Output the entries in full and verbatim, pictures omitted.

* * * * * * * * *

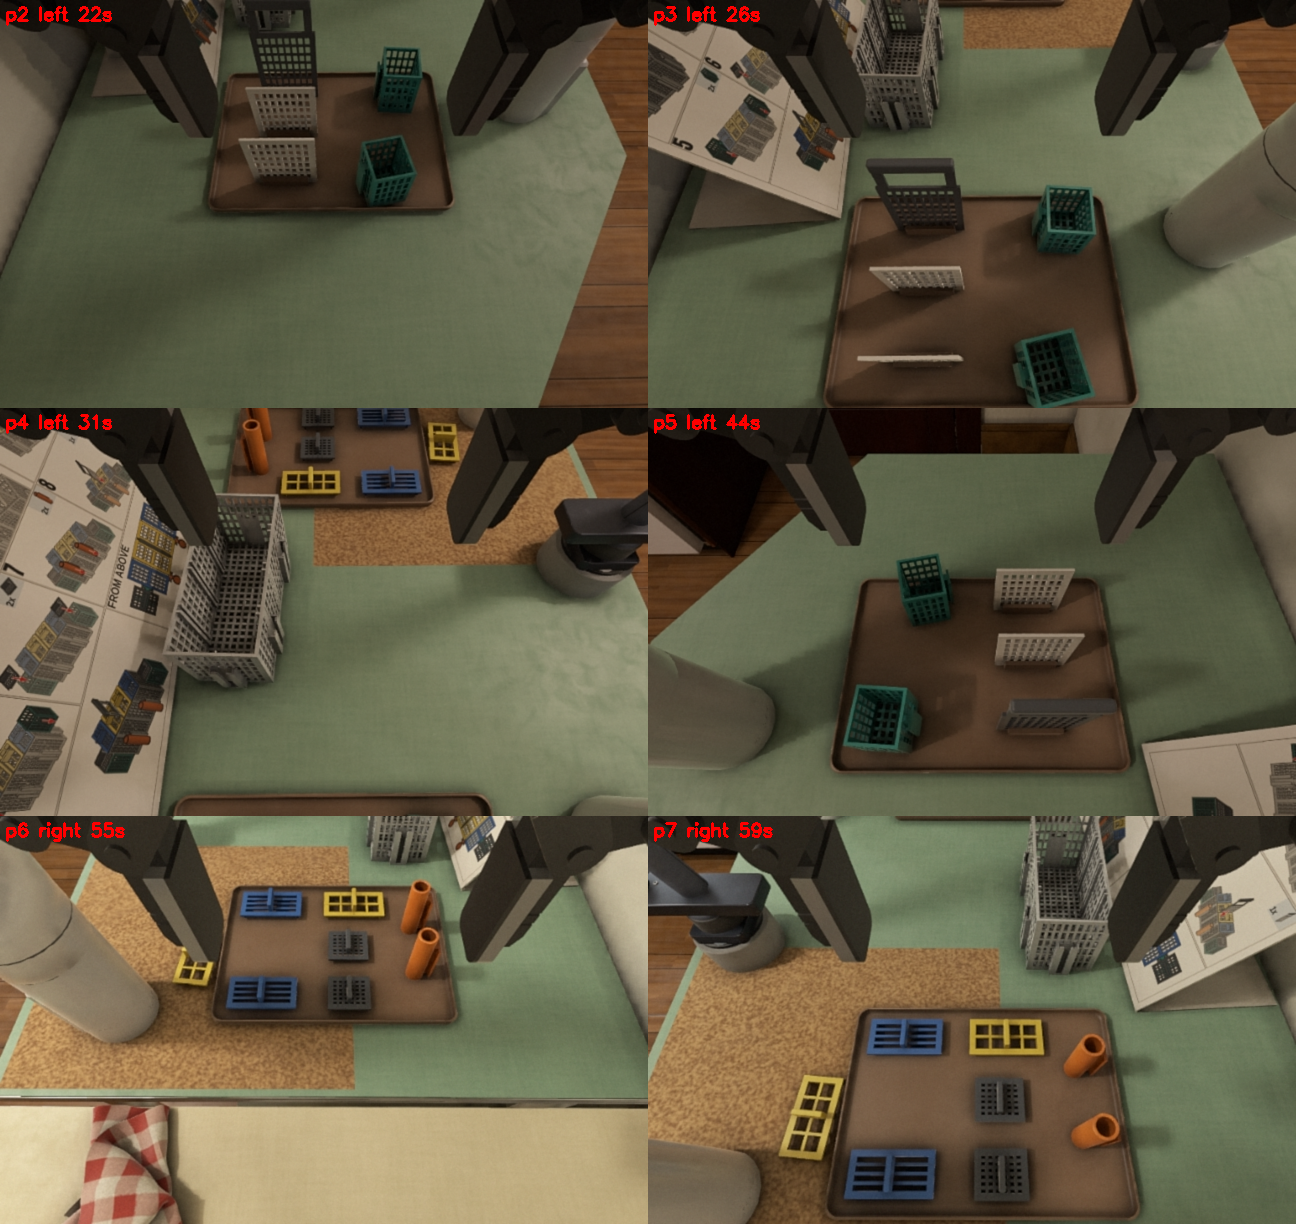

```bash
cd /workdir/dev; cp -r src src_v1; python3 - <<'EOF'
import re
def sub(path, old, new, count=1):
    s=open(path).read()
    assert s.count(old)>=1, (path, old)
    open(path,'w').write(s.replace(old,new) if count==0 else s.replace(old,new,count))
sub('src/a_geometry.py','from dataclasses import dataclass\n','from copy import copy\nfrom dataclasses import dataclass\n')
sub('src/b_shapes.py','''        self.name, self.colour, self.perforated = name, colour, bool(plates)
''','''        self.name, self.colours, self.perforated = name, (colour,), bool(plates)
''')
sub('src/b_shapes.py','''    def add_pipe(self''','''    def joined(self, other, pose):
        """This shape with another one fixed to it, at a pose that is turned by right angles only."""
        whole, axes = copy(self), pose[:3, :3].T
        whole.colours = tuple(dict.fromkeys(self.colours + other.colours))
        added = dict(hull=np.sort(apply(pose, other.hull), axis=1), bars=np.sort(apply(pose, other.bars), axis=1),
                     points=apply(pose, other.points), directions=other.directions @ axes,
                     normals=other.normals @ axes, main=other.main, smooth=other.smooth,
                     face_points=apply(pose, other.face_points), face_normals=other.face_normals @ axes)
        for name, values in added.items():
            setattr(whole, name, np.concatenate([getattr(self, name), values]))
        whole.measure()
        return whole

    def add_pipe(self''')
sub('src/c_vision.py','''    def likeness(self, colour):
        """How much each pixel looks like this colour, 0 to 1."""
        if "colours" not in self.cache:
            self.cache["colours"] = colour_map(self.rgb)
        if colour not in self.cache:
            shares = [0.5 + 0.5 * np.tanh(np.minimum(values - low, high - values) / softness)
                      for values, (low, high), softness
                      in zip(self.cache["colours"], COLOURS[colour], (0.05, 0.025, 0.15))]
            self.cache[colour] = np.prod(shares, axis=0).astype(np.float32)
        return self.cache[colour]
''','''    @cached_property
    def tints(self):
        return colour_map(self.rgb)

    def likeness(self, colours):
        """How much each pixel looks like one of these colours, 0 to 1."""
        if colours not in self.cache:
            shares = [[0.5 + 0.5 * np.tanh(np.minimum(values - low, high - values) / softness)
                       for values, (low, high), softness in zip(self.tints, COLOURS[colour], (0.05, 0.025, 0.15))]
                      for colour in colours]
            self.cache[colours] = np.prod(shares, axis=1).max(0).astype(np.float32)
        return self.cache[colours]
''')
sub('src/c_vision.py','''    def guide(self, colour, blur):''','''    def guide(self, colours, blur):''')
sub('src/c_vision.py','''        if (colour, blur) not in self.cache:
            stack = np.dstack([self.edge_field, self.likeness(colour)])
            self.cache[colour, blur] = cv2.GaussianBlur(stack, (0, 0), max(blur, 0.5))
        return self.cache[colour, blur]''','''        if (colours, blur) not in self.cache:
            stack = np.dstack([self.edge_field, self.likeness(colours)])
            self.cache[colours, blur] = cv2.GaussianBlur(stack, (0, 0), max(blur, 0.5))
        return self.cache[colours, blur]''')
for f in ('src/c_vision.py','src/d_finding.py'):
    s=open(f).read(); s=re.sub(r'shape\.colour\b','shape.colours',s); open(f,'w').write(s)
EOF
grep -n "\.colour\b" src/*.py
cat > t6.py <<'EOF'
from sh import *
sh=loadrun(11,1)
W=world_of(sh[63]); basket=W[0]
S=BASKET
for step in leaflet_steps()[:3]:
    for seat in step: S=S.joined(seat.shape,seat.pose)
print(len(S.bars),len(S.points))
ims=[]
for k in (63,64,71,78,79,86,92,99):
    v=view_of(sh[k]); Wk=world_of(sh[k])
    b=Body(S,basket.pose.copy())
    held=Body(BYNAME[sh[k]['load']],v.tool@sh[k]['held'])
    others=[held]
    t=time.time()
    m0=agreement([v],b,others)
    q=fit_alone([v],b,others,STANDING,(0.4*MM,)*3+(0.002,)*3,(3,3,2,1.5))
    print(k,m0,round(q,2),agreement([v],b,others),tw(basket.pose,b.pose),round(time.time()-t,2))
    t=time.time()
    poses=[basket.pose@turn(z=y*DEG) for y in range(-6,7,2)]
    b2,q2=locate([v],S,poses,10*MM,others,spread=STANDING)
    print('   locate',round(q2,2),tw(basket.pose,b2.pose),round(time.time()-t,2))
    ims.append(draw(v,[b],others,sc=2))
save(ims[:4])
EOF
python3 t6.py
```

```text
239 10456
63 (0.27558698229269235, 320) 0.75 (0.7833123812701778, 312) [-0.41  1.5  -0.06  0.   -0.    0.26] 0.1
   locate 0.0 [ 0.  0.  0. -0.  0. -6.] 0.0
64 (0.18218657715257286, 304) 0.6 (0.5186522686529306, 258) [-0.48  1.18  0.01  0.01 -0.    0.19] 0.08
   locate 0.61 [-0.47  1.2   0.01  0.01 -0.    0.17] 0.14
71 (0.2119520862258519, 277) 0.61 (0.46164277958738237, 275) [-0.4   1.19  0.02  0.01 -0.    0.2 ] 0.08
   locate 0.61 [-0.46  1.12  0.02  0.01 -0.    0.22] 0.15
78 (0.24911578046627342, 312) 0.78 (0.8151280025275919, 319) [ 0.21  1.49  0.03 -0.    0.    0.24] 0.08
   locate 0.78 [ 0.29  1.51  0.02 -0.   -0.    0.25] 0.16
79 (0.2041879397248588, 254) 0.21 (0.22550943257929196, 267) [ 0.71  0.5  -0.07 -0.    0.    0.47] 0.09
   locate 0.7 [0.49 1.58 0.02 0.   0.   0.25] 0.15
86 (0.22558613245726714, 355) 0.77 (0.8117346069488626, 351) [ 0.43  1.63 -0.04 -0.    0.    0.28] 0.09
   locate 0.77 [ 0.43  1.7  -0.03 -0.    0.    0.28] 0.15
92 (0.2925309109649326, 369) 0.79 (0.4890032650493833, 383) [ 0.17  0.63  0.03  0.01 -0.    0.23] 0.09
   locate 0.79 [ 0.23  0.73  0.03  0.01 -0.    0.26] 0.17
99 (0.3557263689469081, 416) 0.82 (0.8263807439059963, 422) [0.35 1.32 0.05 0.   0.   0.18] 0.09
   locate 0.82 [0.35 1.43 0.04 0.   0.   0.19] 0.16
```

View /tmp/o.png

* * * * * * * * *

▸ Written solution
```bash
cd /workdir/dev; cp -r src src_v1; python3 - <<'EOF'
import re
def sub(path, old, new, count=1):
    s=open(path).read()
    assert s.count(old)>=1, (path, old)
    open(path,'w').write(s.replace(old,new) if count==0 else s.replace(old,new,count))
sub('src/a_geometry.py','from dataclasses import dataclass\n','from copy import copy\nfrom dataclasses import dataclass\n')
sub('src/b_shapes.py','''        self.name, self.colour, self.perforated = name, colour, bool(plates)
''','''        self.name, self.colours, self.perforated = name, (colour,), bool(plates)
''')
sub('src/b_shapes.py','''    def add_pipe(self''','''    def joined(self, other, pose):
        """This shape with another one fixed to it, at a pose that is turned by right angles only."""
        whole, axes = copy(self), pose[:3, :3].T
        whole.colours = tuple(dict.fromkeys(self.colours + other.colours))
        added = dict(hull=np.sort(apply(pose, other.hull), axis=1), bars=np.sort(apply(pose, other.bars), axis=1),
                     points=apply(pose, other.points), directions=other.directions @ axes,
                     normals=other.normals @ axes, main=other.main, smooth=other.smooth,
                     face_points=apply(pose, other.face_points), face_normals=other.face_normals @ axes)
        for name, values in added.items():
            setattr(whole, name, np.concatenate([getattr(self, name), values]))
        whole.measure()
        return whole

    def add_pipe(self''')
sub('src/c_vision.py','''    def likeness(self, colour):
        """How much each pixel looks like this colour, 0 to 1."""
        if "colours" not in self.cache:
            self.cache["colours"] = colour_map(self.rgb)
        if colour not in self.cache:
            shares = [0.5 + 0.5 * np.tanh(np.minimum(values - low, high - values) / softness)
                      for values, (low, high), softness
                      in zip(self.cache["colours"], COLOURS[colour], (0.05, 0.025, 0.15))]
            self.cache[colour] = np.prod(shares, axis=0).astype(np.float32)
        return self.cache[colour]
''','''    @cached_property
    def tints(self):
        return colour_map(self.rgb)

    def likeness(self, colours):
        """How much each pixel looks like one of these colours, 0 to 1."""
        if colours not in self.cache:
            shares = [[0.5 + 0.5 * np.tanh(np.minimum(values - low, high - values) / softness)
                       for values, (low, high), softness in zip(self.tints, COLOURS[colour], (0.05, 0.025, 0.15))]
                      for colour in colours]
            self.cache[colours] = np.prod(shares, axis=1).max(0).astype(np.float32)
        return self.cache[colours]
''')
sub('src/c_vision.py','''    def guide(self, colour, blur):''','''    def guide(self, colours, blur):''')
sub('src/c_vision.py','''        if (colour, blur) not in self.cache:
            stack = np.dstack([self.edge_field, self.likeness(colour)])
            self.cache[colour, blur] = cv2.GaussianBlur(stack, (0, 0), max(blur, 0.5))
        return self.cache[colour, blur]''','''        if (colours, blur) not in self.cache:
            stack = np.dstack([self.edge_field, self.likeness(colours)])
            self.cache[colours, blur] = cv2.GaussianBlur(stack, (0, 0), max(blur, 0.5))
        return self.cache[colours, blur]''')
for f in ('src/c_vision.py','src/d_finding.py'):
    s=open(f).read(); s=re.sub(r'shape\.colour\b','shape.colours',s); open(f,'w').write(s)
EOF
grep -n "\.colour\b" src/*.py
cat > t6.py <<'EOF'
from sh import *
sh=loadrun(11,1)
W=world_of(sh[63]); basket=W[0]
S=BASKET
for step in leaflet_steps()[:3]:
    for seat in step: S=S.joined(seat.shape,seat.pose)
print(len(S.bars),len(S.points))
ims=[]
for k in (63,64,71,78,79,86,92,99):
    v=view_of(sh[k]); Wk=world_of(sh[k])
    b=Body(S,basket.pose.copy())
    held=Body(BYNAME[sh[k]['load']],v.tool@sh[k]['held'])
    others=[held]
    t=time.time()
    m0=agreement([v],b,others)
    q=fit_alone([v],b,others,STANDING,(0.4*MM,)*3+(0.002,)*3,(3,3,2,1.5))
    print(k,m0,round(q,2),agreement([v],b,others),tw(basket.pose,b.pose),round(time.time()-t,2))
    t=time.time()
    poses=[basket.pose@turn(z=y*DEG) for y in range(-6,7,2)]
    b2,q2=locate([v],S,poses,10*MM,others,spread=STANDING)
    print('   locate',round(q2,2),tw(basket.pose,b2.pose),round(time.time()-t,2))
    ims.append(draw(v,[b],others,sc=2))
save(ims[:4])
EOF
python3 t6.py
```

```text
239 10456
63 (0.27558698229269235, 320) 0.75 (0.7833123812701778, 312) [-0.41  1.5  -0.06  0.   -0.    0.26] 0.1
   locate 0.0 [ 0.  0.  0. -0.  0. -6.] 0.0
64 (0.18218657715257286, 304) 0.6 (0.5186522686529306, 258) [-0.48  1.18  0.01  0.01 -0.    0.19] 0.08
   locate 0.61 [-0.47  1.2   0.01  0.01 -0.    0.17] 0.14
71 (0.2119520862258519, 277) 0.61 (0.46164277958738237, 275) [-0.4   1.19  0.02  0.01 -0.    0.2 ] 0.08
   locate 0.61 [-0.46  1.12  0.02  0.01 -0.    0.22] 0.15
78 (0.24911578046627342, 312) 0.78 (0.8151280025275919, 319) [ 0.21  1.49  0.03 -0.    0.    0.24] 0.08
   locate 0.78 [ 0.29  1.51  0.02 -0.   -0.    0.25] 0.16
79 (0.2041879397248588, 254) 0.21 (0.22550943257929196, 267) [ 0.71  0.5  -0.07 -0.    0.    0.47] 0.09
   locate 0.7 [0.49 1.58 0.02 0.   0.   0.25] 0.15
86 (0.22558613245726714, 355) 0.77 (0.8117346069488626, 351) [ 0.43  1.63 -0.04 -0.    0.    0.28] 0.09
   locate 0.77 [ 0.43  1.7  -0.03 -0.    0.    0.28] 0.15
92 (0.2925309109649326, 369) 0.79 (0.4890032650493833, 383) [ 0.17  0.63  0.03  0.01 -0.    0.23] 0.09
   locate 0.79 [ 0.23  0.73  0.03  0.01 -0.    0.26] 0.17
99 (0.3557263689469081, 416) 0.82 (0.8263807439059963, 422) [0.35 1.32 0.05 0.   0.   0.18] 0.09
   locate 0.82 [0.35 1.43 0.04 0.   0.   0.19] 0.16
```

View /tmp/o.png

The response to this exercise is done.